Scientific classification
- Kingdom: Animalia
- Phylum: Chordata
- Class: Actinopterygii
- Order: Perciformes
- Family: Percidae
- Genus: Etheostoma
- Species: E. rafinesquei
- Binomial name: Etheostoma rafinesquei Burr & Page, 1982

= Kentucky darter =

- Authority: Burr & Page, 1982
- Conservation status: LC

Species of fish

The Kentucky darter (Etheostoma rafinesquei) is a species of freshwater ray-finned fish, a darter from the subfamily Etheostomatinae, part of the family Percidae, which also contains the perches, ruffes and pikeperches. It is endemic to the eastern United States, where it occurs in the upper Green and Gasper River systems in Kentucky. It inhabits rocky pools and adjacent riffles of creeks and small rivers. It has a diet that mainly consists of mayflies, larval blackflies, midges and occasionally various insect larvae. This species can reach a length of 6.5 cm.

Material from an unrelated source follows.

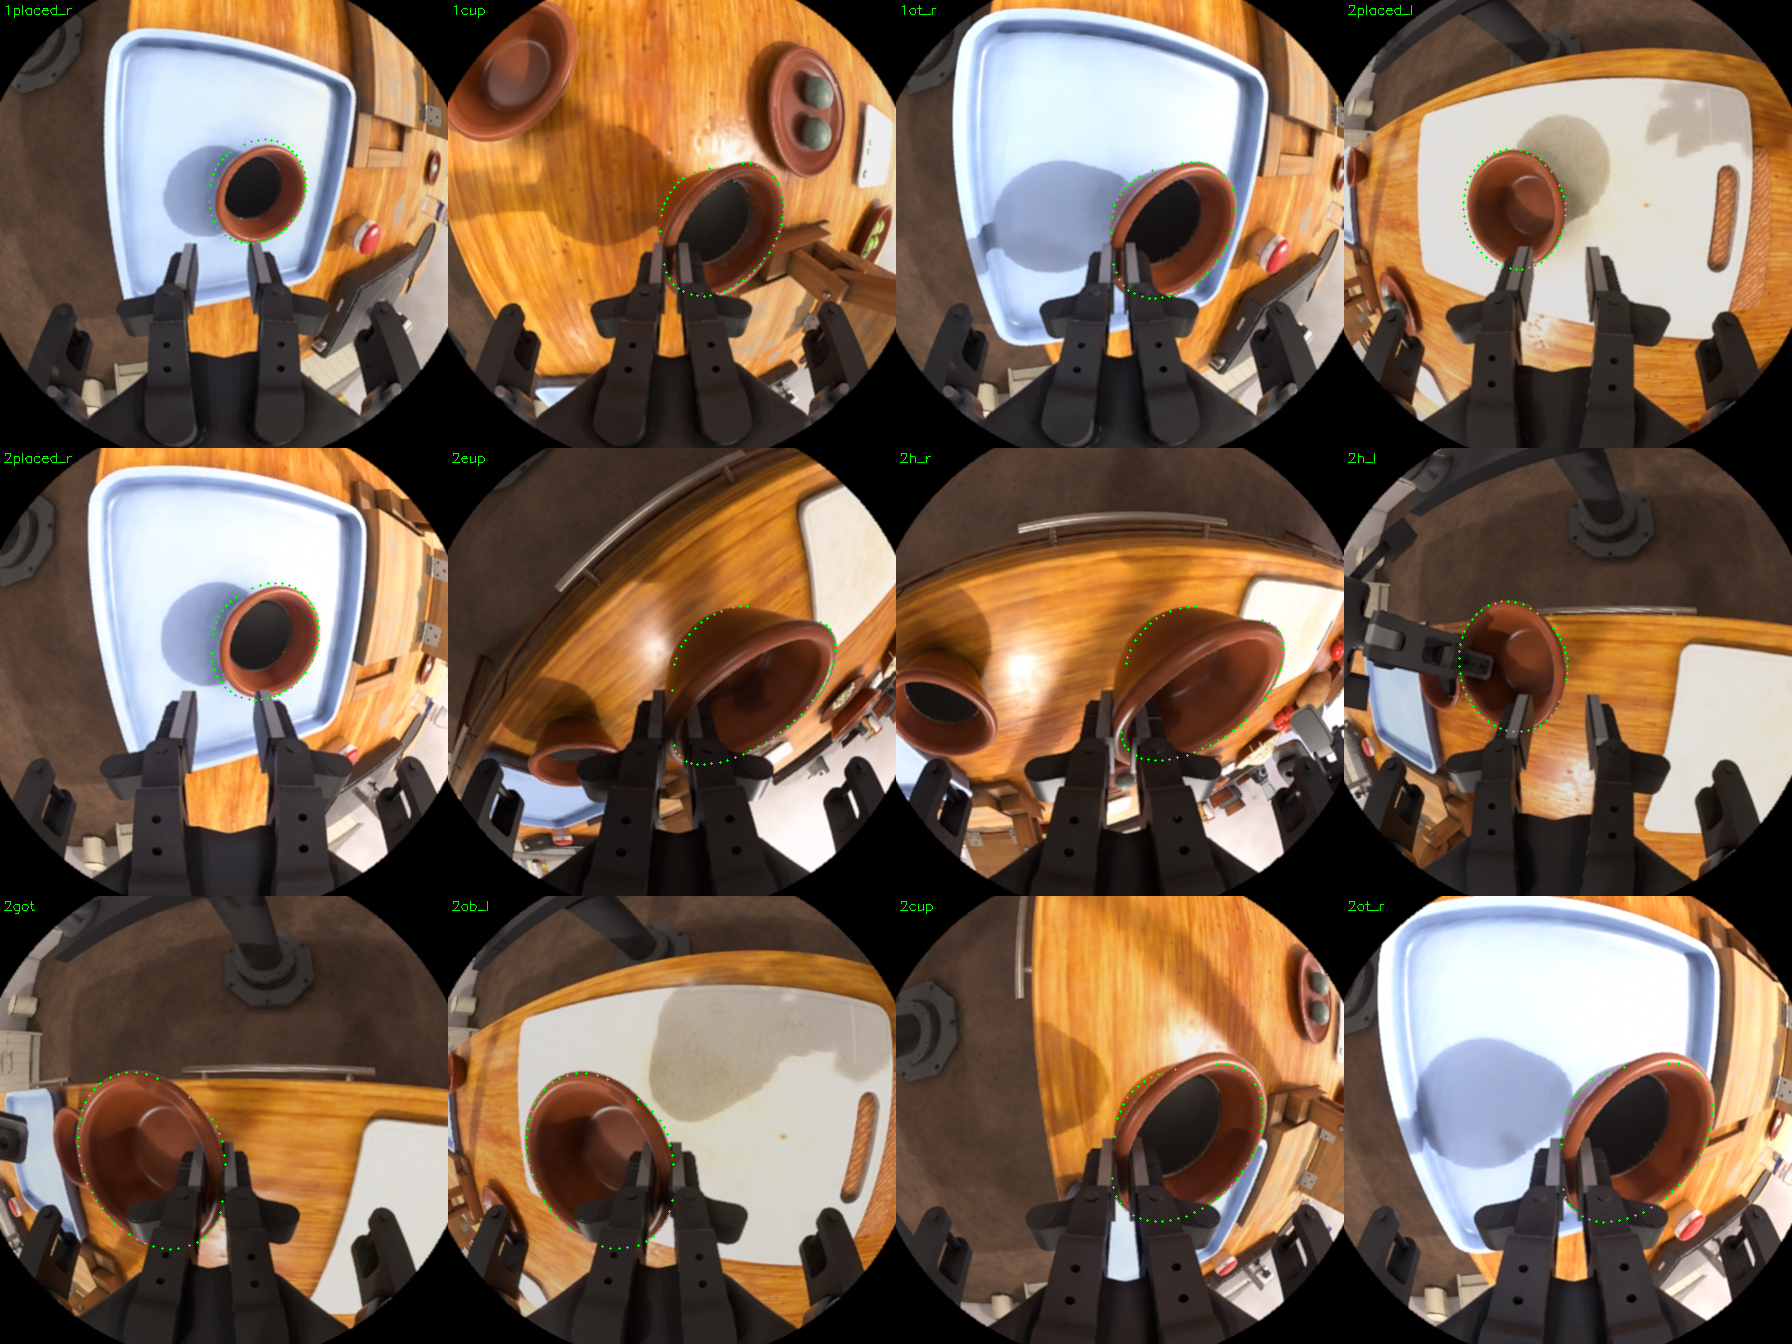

The Kentucky darter was first formally described in 1982 by Lawrence M. Page and Brooks Burr with the type locality being given as Barren Run, tributary of The North Fork of the Nolin River, 2 kilometers northwest of town of Barren Run, Kentucky. The specific name honours the French naturalist Constantine Samuel Rafinesque (1783–1840) who was Professor of Botany and Natural History at Transylvania University in Lexington, Kentucky and described many species of fish from Kentucky.